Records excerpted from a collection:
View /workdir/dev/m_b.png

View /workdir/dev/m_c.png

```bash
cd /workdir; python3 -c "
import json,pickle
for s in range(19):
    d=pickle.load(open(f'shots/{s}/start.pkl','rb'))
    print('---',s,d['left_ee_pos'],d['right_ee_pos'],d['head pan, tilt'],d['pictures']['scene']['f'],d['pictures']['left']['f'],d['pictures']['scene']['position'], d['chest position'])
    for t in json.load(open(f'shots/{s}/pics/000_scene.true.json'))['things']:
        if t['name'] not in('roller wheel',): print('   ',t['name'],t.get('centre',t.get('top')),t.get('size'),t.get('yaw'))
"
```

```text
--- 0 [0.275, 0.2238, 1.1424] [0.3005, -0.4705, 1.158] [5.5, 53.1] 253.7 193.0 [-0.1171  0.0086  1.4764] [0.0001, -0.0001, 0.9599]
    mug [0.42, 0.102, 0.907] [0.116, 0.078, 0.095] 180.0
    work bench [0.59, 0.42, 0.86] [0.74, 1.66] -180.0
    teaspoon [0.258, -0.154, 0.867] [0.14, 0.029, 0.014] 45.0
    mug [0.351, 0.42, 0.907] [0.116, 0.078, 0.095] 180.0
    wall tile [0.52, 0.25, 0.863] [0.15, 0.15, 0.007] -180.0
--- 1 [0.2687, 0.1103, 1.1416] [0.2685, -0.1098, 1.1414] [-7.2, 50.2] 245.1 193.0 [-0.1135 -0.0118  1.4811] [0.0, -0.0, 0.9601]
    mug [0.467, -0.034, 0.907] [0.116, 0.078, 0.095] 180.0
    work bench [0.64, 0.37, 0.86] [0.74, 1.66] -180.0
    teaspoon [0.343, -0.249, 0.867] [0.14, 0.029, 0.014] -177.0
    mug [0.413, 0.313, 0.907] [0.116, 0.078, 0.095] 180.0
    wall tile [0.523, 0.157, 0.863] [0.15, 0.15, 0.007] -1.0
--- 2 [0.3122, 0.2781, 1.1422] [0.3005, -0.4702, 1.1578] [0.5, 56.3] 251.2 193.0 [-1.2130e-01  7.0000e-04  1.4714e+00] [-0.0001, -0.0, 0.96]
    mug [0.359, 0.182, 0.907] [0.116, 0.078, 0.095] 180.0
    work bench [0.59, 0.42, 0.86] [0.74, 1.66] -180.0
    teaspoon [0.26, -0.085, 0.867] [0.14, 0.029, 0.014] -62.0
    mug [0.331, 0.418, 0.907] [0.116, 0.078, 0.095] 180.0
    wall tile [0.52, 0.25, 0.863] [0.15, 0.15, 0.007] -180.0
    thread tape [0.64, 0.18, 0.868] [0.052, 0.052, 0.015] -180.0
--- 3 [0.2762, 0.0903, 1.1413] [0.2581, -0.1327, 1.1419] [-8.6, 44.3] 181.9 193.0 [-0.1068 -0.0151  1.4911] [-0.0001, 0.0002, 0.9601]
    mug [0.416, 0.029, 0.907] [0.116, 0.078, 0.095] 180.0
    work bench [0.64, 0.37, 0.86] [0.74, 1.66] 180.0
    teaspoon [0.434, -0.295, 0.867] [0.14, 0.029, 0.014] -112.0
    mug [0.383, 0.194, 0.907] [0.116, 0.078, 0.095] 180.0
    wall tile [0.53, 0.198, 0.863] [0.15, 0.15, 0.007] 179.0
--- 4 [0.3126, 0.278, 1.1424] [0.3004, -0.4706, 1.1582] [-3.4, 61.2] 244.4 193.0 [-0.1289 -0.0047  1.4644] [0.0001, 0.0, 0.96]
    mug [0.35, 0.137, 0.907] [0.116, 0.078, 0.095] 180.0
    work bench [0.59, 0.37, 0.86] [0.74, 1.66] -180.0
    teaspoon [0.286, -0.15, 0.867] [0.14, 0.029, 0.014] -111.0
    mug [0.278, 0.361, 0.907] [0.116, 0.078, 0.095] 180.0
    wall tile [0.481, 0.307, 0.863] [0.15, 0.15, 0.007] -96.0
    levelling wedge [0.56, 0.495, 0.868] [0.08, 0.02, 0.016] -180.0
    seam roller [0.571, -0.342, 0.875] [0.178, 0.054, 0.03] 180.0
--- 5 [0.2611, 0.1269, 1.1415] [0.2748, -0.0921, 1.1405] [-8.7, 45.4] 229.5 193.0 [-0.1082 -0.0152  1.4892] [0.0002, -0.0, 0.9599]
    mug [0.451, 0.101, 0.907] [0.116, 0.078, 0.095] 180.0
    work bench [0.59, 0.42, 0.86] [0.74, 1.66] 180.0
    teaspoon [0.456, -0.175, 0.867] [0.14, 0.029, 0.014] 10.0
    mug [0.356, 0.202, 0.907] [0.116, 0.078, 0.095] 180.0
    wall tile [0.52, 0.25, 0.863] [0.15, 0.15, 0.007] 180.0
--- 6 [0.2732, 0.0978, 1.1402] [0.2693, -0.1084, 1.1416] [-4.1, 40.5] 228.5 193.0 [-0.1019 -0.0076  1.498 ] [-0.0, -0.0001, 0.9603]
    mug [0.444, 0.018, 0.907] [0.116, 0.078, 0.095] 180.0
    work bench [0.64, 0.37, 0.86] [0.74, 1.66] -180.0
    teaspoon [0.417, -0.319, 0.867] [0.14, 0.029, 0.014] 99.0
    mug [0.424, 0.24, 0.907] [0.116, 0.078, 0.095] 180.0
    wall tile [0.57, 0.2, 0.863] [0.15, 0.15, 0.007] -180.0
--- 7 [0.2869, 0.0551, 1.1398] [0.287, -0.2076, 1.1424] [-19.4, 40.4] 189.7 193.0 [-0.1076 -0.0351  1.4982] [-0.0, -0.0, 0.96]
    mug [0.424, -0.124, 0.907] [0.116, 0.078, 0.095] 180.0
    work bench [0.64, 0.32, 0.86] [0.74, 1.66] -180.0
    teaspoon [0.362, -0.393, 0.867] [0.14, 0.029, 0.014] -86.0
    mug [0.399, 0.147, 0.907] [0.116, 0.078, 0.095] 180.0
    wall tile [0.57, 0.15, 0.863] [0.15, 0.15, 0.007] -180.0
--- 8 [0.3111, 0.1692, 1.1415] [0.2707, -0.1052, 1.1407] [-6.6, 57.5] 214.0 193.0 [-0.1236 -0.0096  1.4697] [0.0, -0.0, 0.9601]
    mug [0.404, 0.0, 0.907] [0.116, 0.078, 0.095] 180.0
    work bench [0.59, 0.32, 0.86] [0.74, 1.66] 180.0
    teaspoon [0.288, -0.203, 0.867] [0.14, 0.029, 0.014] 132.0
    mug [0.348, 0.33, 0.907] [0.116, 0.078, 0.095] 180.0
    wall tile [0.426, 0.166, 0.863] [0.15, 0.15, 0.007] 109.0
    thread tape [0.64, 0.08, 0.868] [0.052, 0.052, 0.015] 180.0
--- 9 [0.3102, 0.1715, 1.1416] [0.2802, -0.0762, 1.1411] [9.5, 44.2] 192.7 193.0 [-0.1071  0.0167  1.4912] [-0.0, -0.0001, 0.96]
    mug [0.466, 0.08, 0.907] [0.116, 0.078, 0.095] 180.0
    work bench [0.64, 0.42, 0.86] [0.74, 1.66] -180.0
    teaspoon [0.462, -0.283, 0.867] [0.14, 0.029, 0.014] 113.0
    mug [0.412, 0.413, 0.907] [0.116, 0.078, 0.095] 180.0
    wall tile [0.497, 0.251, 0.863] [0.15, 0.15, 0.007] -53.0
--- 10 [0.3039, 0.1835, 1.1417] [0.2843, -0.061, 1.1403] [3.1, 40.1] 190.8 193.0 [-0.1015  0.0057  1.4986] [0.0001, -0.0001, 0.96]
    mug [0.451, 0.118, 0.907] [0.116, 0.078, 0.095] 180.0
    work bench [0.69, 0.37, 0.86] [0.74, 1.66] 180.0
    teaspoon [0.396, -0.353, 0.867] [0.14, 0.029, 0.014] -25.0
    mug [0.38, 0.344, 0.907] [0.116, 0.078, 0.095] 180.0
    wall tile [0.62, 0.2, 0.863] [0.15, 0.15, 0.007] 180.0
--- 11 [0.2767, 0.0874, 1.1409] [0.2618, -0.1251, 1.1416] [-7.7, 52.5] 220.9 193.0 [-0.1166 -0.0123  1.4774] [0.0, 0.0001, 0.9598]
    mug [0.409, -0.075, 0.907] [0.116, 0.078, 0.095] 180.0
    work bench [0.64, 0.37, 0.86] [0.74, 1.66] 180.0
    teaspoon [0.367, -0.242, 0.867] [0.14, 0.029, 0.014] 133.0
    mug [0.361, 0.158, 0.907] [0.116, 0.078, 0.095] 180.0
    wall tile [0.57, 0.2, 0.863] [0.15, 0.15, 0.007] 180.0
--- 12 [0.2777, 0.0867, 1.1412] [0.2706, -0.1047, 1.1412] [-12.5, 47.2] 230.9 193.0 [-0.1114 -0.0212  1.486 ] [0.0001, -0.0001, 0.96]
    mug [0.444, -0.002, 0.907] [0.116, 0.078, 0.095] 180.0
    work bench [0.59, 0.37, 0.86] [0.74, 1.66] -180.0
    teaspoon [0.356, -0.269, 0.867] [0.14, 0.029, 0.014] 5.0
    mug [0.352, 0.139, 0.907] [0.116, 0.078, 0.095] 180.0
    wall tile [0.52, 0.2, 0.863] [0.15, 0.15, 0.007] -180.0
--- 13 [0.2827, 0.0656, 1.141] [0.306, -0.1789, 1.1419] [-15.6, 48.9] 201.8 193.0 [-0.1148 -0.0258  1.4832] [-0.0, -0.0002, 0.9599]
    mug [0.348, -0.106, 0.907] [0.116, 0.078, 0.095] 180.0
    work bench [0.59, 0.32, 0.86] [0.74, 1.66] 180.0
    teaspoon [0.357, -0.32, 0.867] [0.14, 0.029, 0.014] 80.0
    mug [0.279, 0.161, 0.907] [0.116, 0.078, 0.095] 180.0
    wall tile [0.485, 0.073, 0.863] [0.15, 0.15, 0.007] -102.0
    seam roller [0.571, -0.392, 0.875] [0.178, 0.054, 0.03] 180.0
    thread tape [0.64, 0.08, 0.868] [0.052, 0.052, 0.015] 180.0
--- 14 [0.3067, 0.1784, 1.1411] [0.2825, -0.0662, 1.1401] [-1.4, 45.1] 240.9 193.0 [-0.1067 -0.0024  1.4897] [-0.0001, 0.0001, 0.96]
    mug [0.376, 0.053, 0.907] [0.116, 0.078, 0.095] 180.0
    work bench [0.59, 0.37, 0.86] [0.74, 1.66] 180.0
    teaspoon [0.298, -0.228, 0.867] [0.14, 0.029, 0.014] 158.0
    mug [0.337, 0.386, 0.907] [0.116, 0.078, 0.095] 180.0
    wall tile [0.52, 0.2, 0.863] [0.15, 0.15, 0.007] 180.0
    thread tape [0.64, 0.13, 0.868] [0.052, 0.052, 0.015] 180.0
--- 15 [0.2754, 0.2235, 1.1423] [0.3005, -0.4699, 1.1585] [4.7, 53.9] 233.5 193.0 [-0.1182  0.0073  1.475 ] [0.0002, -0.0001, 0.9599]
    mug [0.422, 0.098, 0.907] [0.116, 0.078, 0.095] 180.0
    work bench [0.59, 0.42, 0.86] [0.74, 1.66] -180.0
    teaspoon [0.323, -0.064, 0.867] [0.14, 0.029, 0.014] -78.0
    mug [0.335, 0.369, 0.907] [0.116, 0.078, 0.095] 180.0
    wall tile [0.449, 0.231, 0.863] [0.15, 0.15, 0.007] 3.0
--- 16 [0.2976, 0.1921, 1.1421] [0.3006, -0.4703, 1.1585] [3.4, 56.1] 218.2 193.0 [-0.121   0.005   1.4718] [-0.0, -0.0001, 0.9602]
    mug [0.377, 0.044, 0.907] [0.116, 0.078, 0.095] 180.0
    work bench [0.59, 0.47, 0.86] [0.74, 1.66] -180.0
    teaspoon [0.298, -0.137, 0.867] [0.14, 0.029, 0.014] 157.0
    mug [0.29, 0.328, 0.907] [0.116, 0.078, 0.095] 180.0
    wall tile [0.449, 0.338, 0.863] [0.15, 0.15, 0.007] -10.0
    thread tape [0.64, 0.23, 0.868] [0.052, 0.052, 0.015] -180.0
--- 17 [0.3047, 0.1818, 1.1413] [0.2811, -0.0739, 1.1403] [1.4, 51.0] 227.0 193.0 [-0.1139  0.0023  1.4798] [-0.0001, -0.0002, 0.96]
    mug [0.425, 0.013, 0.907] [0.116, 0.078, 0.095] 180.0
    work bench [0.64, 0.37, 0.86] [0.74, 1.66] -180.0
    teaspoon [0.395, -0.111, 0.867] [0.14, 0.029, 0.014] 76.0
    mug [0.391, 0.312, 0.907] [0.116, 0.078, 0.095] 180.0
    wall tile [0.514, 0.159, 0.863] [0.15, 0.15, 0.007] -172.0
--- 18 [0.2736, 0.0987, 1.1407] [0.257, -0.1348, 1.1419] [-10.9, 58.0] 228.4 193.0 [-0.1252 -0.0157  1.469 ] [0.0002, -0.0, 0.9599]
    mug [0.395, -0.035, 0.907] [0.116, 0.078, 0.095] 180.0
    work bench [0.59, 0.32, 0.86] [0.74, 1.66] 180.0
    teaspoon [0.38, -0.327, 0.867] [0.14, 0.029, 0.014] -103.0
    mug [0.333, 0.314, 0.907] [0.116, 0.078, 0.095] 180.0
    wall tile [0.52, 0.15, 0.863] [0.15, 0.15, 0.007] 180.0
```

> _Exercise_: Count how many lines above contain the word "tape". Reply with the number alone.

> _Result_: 5